Querying a vector database

Finally, after building the usc-vec vector database, we can test it with a query. You can run a query on the vector database from any repository, including the vector database itself, but generally we favor running it in the "knowledge" repository containing the split text, in this case usc.

Here is a sample query. Copy and paste it into the usc repo query page, or use agtool query as we describe below.

PREFIX llm: <http://franz.com/ns/allegrograph/8.0.0/llm/>  
PREFIX franzOption_openaiApiKey: <franz:api key goes here>  
SELECT  ?response {  
  bind("Can a state have more than two senators, and if not, why?"  
       as ?query)  
  (?response ?score ?citation ?content) llm:askMyDocuments (?query "localhost:10035/usc-vec" 10 0.8).  
} LIMIT 1 

To use agtool, Place the SPARQL query above in a file query.rq. Then run the query in agtool.

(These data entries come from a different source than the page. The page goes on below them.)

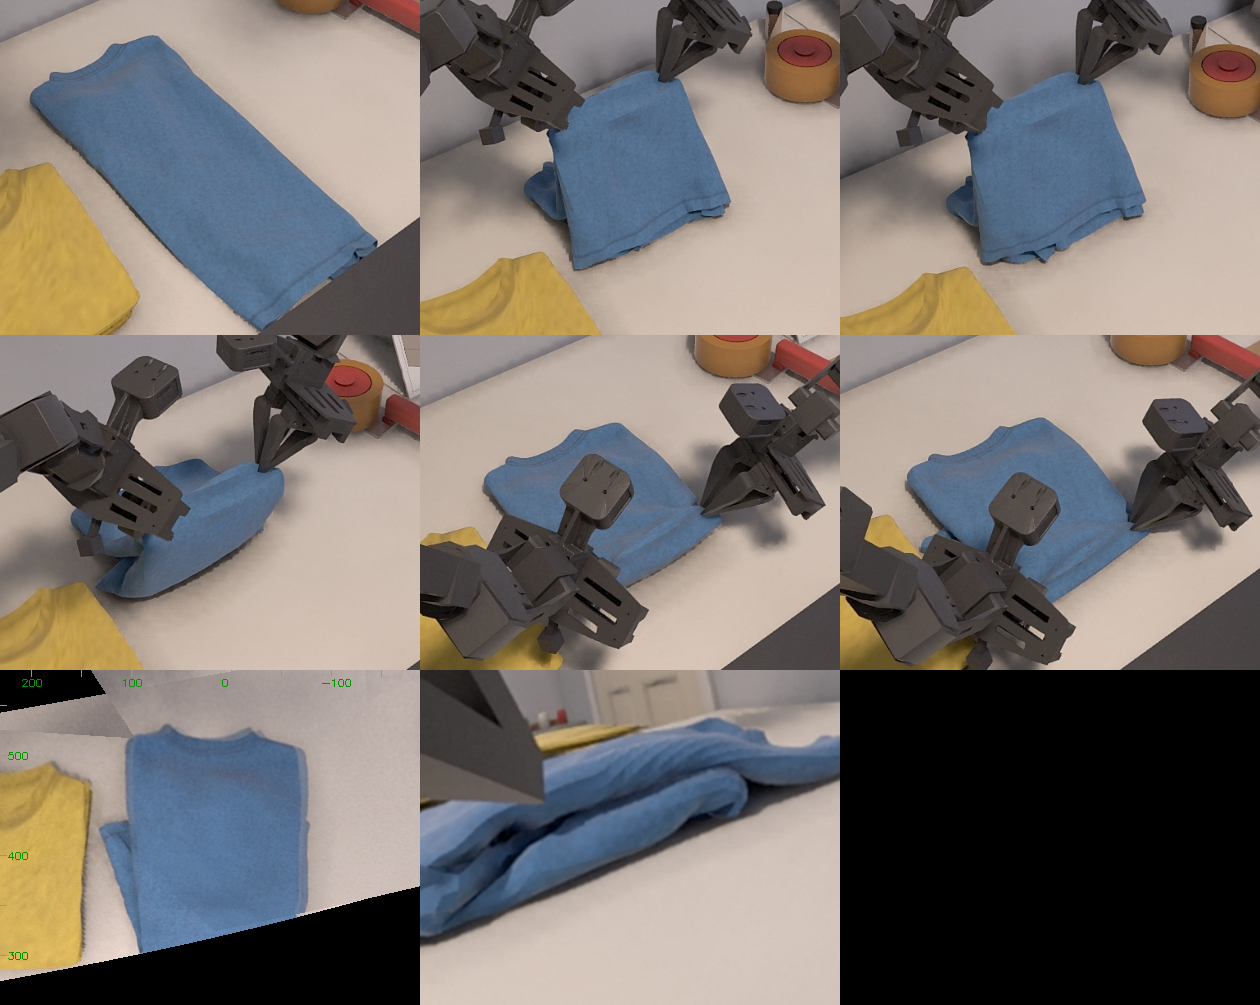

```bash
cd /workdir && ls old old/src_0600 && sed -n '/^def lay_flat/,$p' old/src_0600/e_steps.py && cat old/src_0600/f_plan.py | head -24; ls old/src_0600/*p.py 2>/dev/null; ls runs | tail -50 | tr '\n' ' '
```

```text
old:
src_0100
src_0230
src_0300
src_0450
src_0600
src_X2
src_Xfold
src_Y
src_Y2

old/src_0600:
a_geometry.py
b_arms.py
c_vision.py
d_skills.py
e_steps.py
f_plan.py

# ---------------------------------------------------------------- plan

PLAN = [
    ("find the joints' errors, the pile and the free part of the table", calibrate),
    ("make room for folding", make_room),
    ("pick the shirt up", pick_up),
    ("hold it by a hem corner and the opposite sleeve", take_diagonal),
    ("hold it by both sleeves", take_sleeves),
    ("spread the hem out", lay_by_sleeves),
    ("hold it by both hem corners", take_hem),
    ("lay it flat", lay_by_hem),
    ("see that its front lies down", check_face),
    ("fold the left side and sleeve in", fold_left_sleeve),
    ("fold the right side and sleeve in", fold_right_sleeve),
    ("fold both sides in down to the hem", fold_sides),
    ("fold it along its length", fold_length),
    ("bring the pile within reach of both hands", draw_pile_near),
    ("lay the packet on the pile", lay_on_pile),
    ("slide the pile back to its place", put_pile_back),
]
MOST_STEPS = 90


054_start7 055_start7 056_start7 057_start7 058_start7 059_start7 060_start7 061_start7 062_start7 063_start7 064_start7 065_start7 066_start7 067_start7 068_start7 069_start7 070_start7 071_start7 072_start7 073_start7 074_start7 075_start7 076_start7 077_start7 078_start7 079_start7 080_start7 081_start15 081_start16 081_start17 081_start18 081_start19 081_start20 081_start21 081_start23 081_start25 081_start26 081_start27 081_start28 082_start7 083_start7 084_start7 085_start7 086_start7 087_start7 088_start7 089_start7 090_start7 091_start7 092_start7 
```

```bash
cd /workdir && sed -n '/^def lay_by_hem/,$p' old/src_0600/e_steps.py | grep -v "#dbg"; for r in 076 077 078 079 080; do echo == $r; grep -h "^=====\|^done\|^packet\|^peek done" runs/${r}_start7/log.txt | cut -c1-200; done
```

agtool query http://localhost:10035/repositories/usc query.rq --output-format simple-csv 

And observe the response

"No, a state cannot have more than two senators.  
This is outlined in the 17th Amendment of the U.S. Constitution,  
which states that the Senate of the United States shall be composed  
of two Senators from each State." 

Updating databases when documents are updated

The US constitution is rarely updated but many documents are revised from time to time. Suppose you have a text document mydoc-1.txt and you split it into a repository and create an associated vector database, as we have described in this document.

Then a revised version, mydoc-2.txt comes out. You can redo the splitting entirely (specify supersede in the If Vector Database exists field of the WebView dialog) and must do so if there are deletions as well as additions. But if there are only additions, you can just update the existing repo by specifying if-exists open in the .def file or specify open instead of supersede in the If Vector Database exists field of the WebView dialog. The embedder will skip embedding any strings already in the vector database. Skipping existing embeddings is much faster than redoing everything when processing additions. Only new text will be used to create new triples in the vector database.